Respuesta :
There are 2768896 combinations with repetitions and 1092000 with no repetitions.
Solution:
Given, A license plate consists of 2 letters followed by 4 numbers,
And to avoid confusion, the numbers 1 and 0 are not used.
We have to find how many different license plates are possible? How many plates are possible if repetition is not allowed?
Now let us find in repetition case.
Total we have 6 places out of which 1st two are alphabets and remaining are numbers from 2 to 9.
For 1st place there are 26 possibilities. (A to Z)
For 2nd place there are again 26 possibilities as repetition is allowed.
For 3rd place there are 8 possibilities (2 to 9)
For 4th 5th and 6th places also 8 possibilities as repetition allowed.
Then, total possible combinations are:
[tex]26 \times 26 \times 8 \times 8 \times 8 \times 8 = 2768896 combinations[/tex]
Now let us find in no repetition case.
Total we have 6 places out of which 1st two are alphabets and remaining are numbers from 2 to 9.
For 1st place there are 26 possibilities. (A to Z)
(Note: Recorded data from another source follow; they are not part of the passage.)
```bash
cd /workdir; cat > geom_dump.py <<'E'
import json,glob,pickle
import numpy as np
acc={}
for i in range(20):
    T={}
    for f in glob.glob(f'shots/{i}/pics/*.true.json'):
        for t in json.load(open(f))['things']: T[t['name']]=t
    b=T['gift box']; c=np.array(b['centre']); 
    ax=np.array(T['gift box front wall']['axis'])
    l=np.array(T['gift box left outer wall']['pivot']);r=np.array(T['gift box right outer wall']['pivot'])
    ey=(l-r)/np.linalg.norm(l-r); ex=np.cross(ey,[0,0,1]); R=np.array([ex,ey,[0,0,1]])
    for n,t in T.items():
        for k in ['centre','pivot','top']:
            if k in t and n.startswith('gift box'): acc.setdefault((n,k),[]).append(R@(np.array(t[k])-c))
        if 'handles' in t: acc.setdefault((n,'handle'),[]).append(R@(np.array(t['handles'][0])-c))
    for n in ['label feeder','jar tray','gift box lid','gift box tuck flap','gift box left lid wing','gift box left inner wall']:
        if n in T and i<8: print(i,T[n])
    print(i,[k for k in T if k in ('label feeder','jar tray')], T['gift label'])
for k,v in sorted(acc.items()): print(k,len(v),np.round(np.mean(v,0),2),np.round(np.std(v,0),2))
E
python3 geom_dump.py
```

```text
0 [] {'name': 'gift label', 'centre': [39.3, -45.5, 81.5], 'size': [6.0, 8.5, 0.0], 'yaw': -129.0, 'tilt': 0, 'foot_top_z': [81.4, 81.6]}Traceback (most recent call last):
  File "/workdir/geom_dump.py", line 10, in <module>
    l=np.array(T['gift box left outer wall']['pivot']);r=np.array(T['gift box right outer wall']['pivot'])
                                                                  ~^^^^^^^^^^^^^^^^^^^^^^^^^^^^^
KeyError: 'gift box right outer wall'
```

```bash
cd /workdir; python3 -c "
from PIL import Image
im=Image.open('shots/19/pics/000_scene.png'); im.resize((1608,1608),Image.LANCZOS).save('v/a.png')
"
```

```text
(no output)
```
For 2nd place there are only 25 possibilities as repetition is not allowed. And one of 26 is already taken.
For 3rd place there are 8 possibilities (2 to 9)
For 4th place there are only 7 chances as one or 8 is already taken and repetition is not allowed.
For 5th place there are 6 chances because of the same reason.
For 6th place there are 5 chances finally.
Then, total possibilities = [tex]26 \times 25 \times 8 \times 7 \times 6 \times 5 = 1092000 \text{combinations}[/tex]
Hence, there are 2768896 combinations with repetitions and 1092000 with no repetitions.